First, do you have answers. The first H^+ from H2SO4 is 100% ionized, the second one is not; therefore, the H^+ is not twice M H2SO4 but it is more than one times that. Second thing is the NaHSO4. That is not the M HSO4^- because
HSO4^- ==> H^+ + SO4^2- and k2 = about 0.012. If you have answers I can see how you are expected to solve this.
I worked this and I expect you are supposed to take all of this into consideration. Here is how you do it.
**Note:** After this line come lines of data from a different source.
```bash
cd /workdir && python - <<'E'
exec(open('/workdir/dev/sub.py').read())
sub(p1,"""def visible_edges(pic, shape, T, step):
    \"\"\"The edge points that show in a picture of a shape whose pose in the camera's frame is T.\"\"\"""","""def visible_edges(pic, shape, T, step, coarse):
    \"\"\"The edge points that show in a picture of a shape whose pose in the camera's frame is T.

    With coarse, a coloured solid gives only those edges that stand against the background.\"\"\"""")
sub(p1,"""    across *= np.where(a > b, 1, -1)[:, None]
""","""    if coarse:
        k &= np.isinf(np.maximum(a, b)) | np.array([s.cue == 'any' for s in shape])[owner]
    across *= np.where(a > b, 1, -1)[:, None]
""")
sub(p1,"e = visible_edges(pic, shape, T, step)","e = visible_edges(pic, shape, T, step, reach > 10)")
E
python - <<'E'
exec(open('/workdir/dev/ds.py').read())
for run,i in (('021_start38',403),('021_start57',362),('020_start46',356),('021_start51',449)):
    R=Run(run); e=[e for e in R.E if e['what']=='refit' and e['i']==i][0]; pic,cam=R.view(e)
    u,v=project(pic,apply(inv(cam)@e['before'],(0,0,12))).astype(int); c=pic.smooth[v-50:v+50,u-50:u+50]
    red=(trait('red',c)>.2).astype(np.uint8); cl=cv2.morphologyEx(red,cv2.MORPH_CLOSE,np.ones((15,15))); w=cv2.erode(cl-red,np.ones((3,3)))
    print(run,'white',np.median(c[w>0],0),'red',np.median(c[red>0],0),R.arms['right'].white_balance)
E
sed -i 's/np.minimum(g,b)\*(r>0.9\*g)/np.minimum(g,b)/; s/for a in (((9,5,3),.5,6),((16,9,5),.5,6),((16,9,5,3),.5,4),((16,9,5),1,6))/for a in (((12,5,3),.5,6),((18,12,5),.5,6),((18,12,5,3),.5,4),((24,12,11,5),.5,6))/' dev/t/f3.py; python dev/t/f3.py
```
...........H2SO4 ==> H^+ + HSO4^-
initial....0.0059....0.......0
change....-0.0059..0.0059..0.0059
equil.......0......0.0059..0.0059
So the first ionization, which is 100%, produces 0.0059M H^+. Then the second H, which is not 100% ionized, kicks in.
............HSO4^- ==> H^+ + SO4^2-
initial....0.0059......0......0
change......-x.........x.......x
equil......0.0059-x....x.......x
k2 = (H^+)(SO4^2-)/(HSO4^-)
You need to use the k2 in your text or notes for they change from text to text. My copy I use list it as 0.012.
For (H^+) you want to substitute 0.0059+x (that's 0.0059 from the first H and x from the HSO4^-. For SO4^2- substitute x and for HSO4^- substitute 0.0059-x. This is a quadratic and you solve for x. Then total H^+ = 0.0059+x and determine pH from that.
For the NaHSO4, follow the second part of the above.
...........HSO4^- ==> H^+ + SO4^2-
initial...0.44.......0.......0
change......-x.......x........x
equil....0.44-x.......x.......x
k2 = (H^+)(SO4^2-)/(HSO4^-)
Substitute from the ICE chart and solve for x, then convert to pH.